From: Bob Badour <bbadour_at_pei.sympatico.ca>
Date: Sun, 11 Jun 2006 22:18:31 GMT
Message-ID: <XE0jg.20759$A26.477837@ursa-nb00s0.nbnet.nb.ca>


vc wrote:
> Bob Badour wrote:
>

>>Are you seriously suggesting that true and false are trivial and
>>uninteresting? Should we all pack up and go home?

>
> I am suggesting that a meaningful PT statement reduction to a
> propositional logic statement is trivial and uninteresting.

Then why did you bring it up in the first place?

   Also,
> there is a problem with the conditional probability not being equal
> the probability of the conditional (see Lewis's result) which makes
> conditional probabily untranslatable to modus ponens in principle.

Modus ponens requires a conditional probability of 1 and says nothing about situations with other conditional probabilities which is why the conditional "If A then B" says nothing about B when A is false.

For modus ponens, one must start with the premise "If A then B", which is synonymous with P(B|A) = 1. To have a sound argument, one must not only have a valid argument, but the premise "If A then B" must be true.

It think your argument might cause more problems for modus tollens than for modus ponens.

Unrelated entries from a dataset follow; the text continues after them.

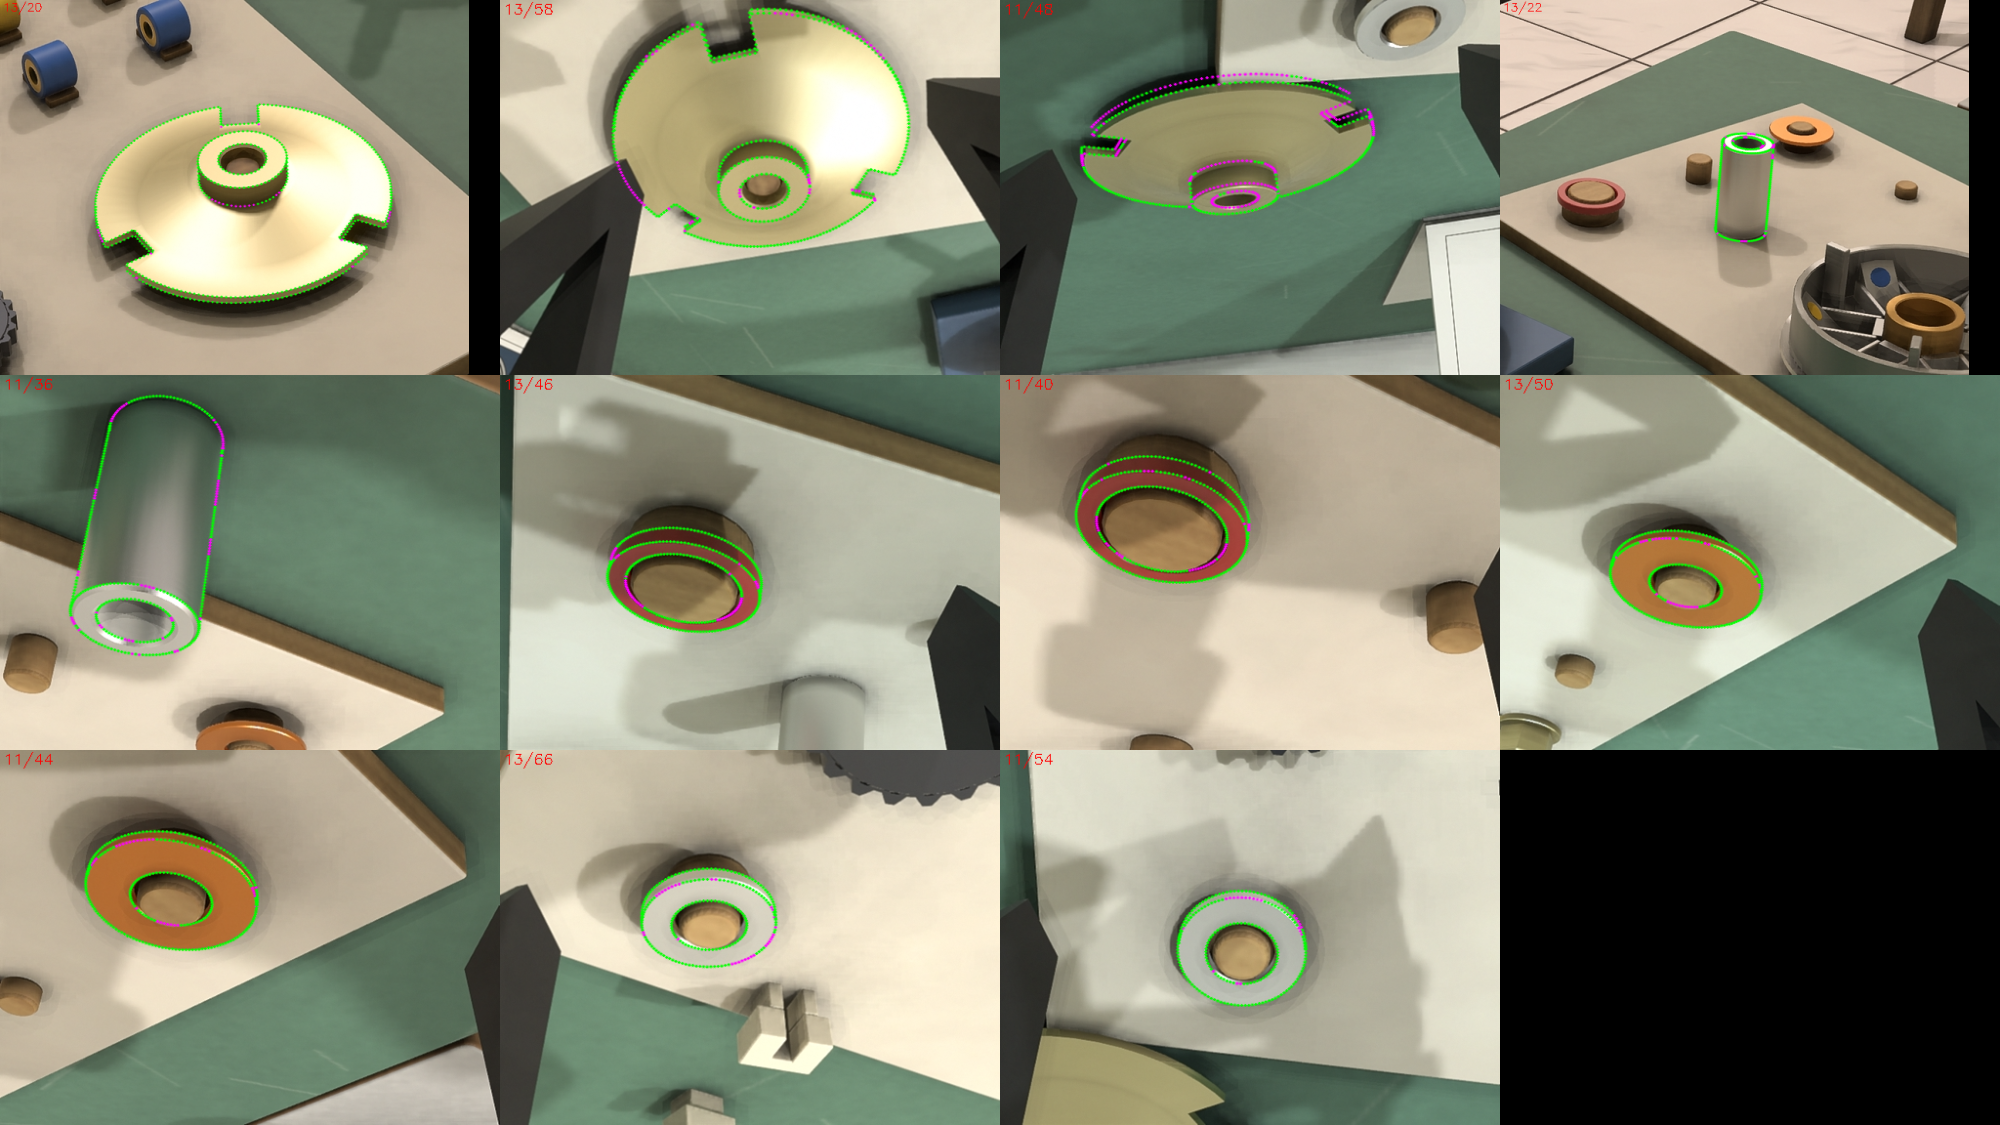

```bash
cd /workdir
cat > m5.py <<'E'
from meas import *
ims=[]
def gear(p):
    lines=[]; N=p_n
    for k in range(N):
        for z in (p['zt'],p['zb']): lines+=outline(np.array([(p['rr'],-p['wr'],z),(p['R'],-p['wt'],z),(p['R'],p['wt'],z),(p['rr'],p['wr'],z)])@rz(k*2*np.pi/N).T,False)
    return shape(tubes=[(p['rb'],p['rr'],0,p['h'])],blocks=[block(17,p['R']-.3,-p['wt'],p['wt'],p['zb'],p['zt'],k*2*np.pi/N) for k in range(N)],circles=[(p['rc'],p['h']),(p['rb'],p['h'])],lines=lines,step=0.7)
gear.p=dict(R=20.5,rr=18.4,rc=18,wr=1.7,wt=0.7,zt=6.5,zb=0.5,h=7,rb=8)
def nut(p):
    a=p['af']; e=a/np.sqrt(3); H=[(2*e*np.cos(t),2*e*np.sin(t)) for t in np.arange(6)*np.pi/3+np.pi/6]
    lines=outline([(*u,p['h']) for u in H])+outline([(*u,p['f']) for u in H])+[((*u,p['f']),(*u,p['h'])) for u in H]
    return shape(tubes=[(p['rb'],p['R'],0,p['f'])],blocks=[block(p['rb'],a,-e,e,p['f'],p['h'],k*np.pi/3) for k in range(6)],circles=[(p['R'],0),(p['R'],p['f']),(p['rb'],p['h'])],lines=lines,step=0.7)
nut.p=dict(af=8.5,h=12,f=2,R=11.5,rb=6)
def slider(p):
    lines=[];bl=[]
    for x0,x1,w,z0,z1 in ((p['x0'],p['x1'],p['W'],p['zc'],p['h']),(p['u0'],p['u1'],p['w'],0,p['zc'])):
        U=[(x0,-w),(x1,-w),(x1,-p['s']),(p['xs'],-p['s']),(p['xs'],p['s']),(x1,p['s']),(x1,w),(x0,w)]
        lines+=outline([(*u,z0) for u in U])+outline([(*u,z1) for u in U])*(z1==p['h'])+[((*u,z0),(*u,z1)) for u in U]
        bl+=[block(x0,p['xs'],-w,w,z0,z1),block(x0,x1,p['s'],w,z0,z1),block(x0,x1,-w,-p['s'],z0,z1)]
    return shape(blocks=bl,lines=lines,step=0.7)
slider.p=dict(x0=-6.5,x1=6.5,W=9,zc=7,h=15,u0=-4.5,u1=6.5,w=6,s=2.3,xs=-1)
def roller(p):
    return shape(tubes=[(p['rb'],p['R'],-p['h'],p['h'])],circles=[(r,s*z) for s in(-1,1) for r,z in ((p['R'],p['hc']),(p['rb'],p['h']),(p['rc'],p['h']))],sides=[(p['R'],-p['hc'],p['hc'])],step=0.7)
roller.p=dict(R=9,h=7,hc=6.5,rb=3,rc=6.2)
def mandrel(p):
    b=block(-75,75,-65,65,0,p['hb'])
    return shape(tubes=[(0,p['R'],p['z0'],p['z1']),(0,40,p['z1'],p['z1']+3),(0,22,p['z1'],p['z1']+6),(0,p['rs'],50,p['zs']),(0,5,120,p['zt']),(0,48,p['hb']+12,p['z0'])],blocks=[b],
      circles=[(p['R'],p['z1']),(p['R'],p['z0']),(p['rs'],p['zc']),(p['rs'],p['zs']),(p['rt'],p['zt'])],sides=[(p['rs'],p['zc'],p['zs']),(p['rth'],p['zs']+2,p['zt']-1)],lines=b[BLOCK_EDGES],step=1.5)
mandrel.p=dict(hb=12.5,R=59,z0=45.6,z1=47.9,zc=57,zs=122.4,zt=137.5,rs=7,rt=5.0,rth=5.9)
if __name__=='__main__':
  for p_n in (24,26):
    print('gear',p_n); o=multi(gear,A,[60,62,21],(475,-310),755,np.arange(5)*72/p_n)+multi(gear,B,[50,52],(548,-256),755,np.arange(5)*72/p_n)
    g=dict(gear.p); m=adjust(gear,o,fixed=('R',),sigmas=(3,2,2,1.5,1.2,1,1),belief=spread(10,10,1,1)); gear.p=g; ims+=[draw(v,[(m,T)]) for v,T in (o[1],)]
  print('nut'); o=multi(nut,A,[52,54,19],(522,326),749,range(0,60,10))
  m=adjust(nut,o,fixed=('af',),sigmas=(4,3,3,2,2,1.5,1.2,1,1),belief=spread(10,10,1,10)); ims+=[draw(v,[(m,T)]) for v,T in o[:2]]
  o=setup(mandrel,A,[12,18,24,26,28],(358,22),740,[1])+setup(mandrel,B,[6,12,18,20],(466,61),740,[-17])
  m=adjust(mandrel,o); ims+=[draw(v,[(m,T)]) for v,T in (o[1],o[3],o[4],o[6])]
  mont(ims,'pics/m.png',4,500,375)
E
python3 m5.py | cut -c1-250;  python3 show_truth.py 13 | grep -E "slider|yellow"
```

> Going in the opposite direction, generalization, PT is not truth
> functional , that is the probability of a compound statement is not
> determined solely by its components probabilities (see my trivial
> puzzle).

I fail to see what an indeterminate problem demonstrates. If I give you the lengths of two sides of a triangle and ask you for the length of the third side, you cannot answer unless you know the angle where the given sides meet.

Such a challenge would neither disprove pythagoras nor disprove the law of cosines. Neither would it disprove that the law of cosines generalizes the pythagorean theorem.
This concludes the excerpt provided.